Task - in Rust terms, this will be a Future
Queue - Vec<Future>
Loop - While queue is not empty, pop a task and poll it. If it's done, discard it, if not, put it back on the queue.

That's all that's required to build a simple async scheduler, fundamentally. The real question is, how often do you run the loop body? This is how you get into waking up. You'll usually tell epoll on Linux to put you to sleep until something is available to read. This could be some network data or whatever. So in the simplest terms, that's how you do it.

Now, as far as timers go: how often do you wake up? You could just make a Future for timers and only poll success when the time it needs to wake up has passed. This is suboptimal because you're basically running at 100% CPU all the time. So, your other option is to have the kernel wake your thread up after some amount of time.

In Linux, you can create a timer that will wake your thread up when it fires, but each one of those timers has a file descriptor assigned to it, the same thing used to track open files and sockets. You could create one of these for every sleep() call, but you would quickly run out of file descriptors. On Linux, processes can only have around 1,000 file descriptors open at once.

To avoid the file descriptor problem, you need to choose your minimum timer resolution, then create buckets for tasks that are checked based on timer resolution. That way, you can have only a few kernel timers that wake up and check buckets of userland timers based on the resolution.

The above is how things like Tokio (and presumably Go) work.

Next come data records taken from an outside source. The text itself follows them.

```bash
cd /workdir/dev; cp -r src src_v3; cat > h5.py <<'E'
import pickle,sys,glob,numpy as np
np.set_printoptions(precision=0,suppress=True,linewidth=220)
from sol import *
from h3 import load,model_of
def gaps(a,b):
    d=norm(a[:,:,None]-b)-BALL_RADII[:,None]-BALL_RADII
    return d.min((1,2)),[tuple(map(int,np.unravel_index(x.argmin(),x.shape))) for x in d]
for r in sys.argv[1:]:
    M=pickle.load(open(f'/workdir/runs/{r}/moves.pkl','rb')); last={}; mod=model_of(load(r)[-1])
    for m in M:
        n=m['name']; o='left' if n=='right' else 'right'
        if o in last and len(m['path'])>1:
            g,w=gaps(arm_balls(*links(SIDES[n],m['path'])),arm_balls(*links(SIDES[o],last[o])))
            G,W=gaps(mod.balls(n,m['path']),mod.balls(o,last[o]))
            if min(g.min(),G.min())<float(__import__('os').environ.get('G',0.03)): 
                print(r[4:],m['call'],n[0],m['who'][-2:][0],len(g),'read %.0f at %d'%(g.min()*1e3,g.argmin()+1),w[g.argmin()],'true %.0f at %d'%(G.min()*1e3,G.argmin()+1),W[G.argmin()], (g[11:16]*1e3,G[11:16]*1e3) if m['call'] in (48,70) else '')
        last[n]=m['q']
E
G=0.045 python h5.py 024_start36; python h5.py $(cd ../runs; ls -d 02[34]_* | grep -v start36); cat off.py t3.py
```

With all that said… if you have a "simple" and "minimal" network tool, you can probably just get away with using threads. You probably don't even need async. Writing a simple network program using TCP sockets and threads on Linux is very simple in C and Rust and the performance will probably be just fine.

 No.31

>>30
By the way, all this assumes you're running Linux with epoll. If you are using anything else, especially Windows, it will be very different. Windows (and the semi-new io_uring Linux module) use a completion model (you call the kernel, it lets you know when it's done) vs. a readiness model (it lets you know when you can submit work).